Dans les équipages de mitrailleuses, les manquants furent vite remplacés

par des mitrailleurs de réserve, qui avaient dû rester auprès des conducteurs

de train. Le jour se leva lentement. Un léger brouillard s'étendait; on pouvait

à peine voir à trois cents ou quatre cents mètres devant soi. Le commandant

de compagnie, assez excité, passait chez tous les groupes pour nous encourager

à faire pleinement notre devoir. Alors qu'il nous parlait, quelques obus

vinrent dans notre direction en sifflant et éclatèrent près de nous. L'officier

sauta dans notre trou pour se mettre à l'abri. Je lui dis: «Mon capitaine, je n'y

vois pas clair dans cette affaire; où on est, où est le front anglais ?» Le

capitaine sortit une carte sur laquelle figurait le détail de la région et de nos

positions. Notre division était engagée sur une largeur de cinq cents mètres.

Devant nous étaient retranchés les autres régiments de la division. Notre

bataillon se trouvait dans le dernier échelon d'attaque. Nous devions dépasser

un petit bois et puis pousser en ligne directe vers le village de Cachy.

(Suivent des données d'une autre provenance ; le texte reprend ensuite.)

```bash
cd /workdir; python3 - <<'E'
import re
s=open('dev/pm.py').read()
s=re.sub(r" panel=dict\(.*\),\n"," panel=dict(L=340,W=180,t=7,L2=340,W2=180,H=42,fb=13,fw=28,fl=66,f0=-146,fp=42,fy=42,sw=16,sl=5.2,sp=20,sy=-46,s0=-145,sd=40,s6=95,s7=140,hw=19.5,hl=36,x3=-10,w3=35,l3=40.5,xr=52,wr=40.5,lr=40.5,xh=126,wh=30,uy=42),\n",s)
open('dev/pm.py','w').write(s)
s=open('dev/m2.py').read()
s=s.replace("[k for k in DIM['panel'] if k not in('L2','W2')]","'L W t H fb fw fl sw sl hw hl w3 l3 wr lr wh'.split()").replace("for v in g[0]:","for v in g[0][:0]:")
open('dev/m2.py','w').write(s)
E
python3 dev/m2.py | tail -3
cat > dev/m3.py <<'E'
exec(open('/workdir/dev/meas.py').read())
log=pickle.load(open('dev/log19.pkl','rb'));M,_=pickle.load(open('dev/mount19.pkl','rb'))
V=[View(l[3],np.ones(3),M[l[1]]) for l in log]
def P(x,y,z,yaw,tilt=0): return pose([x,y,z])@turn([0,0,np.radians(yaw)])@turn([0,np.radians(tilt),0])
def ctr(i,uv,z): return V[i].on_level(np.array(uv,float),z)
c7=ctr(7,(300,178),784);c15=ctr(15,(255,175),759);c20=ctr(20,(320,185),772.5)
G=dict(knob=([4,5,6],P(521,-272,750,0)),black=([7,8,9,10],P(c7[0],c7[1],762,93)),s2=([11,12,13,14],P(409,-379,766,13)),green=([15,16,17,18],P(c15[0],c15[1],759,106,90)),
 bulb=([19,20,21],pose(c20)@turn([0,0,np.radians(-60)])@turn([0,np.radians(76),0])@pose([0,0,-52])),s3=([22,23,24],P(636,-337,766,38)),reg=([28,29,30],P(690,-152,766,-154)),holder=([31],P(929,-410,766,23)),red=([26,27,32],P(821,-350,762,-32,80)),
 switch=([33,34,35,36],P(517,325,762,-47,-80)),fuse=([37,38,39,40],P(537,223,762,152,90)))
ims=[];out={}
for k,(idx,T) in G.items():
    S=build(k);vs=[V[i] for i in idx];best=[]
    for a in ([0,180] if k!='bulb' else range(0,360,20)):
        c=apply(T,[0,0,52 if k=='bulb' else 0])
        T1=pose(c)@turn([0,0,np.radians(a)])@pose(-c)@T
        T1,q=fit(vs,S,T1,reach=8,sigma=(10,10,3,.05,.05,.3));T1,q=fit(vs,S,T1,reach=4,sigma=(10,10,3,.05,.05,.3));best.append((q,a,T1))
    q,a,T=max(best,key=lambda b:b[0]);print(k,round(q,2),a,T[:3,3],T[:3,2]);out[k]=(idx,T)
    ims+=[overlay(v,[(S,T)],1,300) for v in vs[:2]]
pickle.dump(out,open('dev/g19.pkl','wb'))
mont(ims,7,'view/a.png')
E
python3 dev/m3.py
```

                                  218

 

 Attaque de Villers-Bretonneux, fin avril 1918

 

 24 avril, six heures trente du matin. Tout était calme; à peine quelques

coups de canon. Ce silence devenait presque insupportable. Il me semblait que

les deux parties reprenaient leur souffle et leur courage, avant de se jeter l'une

sur l'autre pour s'entre-tuer.

  A sept heures précises, l'artillerie allemande ouvrit un feu roulant. D'un

seul coup, huit cents pièces se mirent à lâcher leurs salves d'acier, sans

discontinuer; pendant une heure, les canons ont tonné et crépité sans arrêt.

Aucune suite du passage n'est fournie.